An Interview with Randall Berg, Executive Director of the Florida Justice Institute
An Interview with Randall Berg, Executive Director of the Florida Justice Institute
by Todd Matthews
With approximately 100,000 people in Florida’s prisons, and another 66,000 in its county jails, Florida has joined the ranks of Texas and California as a state that has taken the practice of mass incarceration to new and frightening heights.
One person on the front lines of Florida’s prisoners’ rights movement is attorney Randall Berg. As executive director of the Florida Justice Institute (FJI) – a non-profit, public interest law firm with a small team of attorneys and support staff –- Berg has tackled a variety of issues impacting prisoners. Most notably, FJI helped start the first Interest on Lawyers’ Trust Account (IOLTA), which has leveraged more than $3 billion nationally toward legal services to the poor.

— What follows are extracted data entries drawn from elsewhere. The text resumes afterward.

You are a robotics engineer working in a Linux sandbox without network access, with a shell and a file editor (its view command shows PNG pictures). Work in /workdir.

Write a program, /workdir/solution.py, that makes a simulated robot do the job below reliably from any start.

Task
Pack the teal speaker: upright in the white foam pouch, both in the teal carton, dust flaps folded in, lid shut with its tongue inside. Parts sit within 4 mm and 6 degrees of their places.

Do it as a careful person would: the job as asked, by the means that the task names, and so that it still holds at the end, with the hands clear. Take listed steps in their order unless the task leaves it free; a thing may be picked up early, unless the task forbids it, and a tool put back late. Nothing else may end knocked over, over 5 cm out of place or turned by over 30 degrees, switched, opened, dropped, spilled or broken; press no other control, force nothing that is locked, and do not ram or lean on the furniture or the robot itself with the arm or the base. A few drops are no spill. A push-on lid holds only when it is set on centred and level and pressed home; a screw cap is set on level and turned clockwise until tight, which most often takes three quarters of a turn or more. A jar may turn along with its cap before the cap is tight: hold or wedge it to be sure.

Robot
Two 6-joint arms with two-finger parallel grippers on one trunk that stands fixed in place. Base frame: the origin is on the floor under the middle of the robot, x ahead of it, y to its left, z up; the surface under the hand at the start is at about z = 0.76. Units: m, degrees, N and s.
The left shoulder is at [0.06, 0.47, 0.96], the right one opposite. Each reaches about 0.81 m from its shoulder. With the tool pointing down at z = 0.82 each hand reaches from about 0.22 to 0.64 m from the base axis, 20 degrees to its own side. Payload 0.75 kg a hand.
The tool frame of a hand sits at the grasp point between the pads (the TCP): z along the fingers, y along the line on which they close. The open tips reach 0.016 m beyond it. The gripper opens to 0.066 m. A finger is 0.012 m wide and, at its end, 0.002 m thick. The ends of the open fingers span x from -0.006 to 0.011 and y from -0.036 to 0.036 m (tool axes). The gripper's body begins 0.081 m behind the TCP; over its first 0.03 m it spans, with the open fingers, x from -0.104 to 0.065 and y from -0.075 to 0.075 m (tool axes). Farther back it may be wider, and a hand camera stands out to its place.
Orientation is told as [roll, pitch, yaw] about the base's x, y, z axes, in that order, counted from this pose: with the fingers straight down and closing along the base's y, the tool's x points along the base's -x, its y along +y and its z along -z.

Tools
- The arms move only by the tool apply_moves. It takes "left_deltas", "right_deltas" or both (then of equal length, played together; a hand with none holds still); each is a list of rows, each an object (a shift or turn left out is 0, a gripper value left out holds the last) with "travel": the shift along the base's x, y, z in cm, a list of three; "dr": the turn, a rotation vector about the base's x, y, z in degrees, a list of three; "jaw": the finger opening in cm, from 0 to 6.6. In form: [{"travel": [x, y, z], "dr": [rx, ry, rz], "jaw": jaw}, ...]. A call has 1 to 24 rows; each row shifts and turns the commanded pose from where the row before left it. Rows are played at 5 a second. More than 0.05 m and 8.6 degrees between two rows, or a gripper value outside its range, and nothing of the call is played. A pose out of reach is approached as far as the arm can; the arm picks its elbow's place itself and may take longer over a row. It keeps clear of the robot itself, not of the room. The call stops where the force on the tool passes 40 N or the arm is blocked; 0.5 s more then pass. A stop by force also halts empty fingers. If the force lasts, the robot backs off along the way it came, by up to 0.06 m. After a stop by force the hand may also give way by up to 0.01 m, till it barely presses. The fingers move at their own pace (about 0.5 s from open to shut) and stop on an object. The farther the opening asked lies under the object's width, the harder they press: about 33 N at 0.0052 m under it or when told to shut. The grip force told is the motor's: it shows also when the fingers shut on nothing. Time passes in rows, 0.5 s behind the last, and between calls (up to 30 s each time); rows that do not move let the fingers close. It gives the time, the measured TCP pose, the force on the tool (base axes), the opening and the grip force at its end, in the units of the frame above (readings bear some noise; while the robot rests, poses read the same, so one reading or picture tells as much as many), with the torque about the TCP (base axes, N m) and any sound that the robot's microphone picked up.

Even after 30 years at FJI, Berg says a “bleak” environment for prisoners in Florida persists. “Nothing has changed,” he says. “The biggest concern [in 1978] was how few people cared about prison reform and the plight of prisoners. If anything, there are even fewer persons today who are interested in prison reform. The lack of concern coupled with a dramatic conservative shift in the federal judiciary and the Prison Litigation Reform Act are making prisoners’ rights attorneys an endangered species.”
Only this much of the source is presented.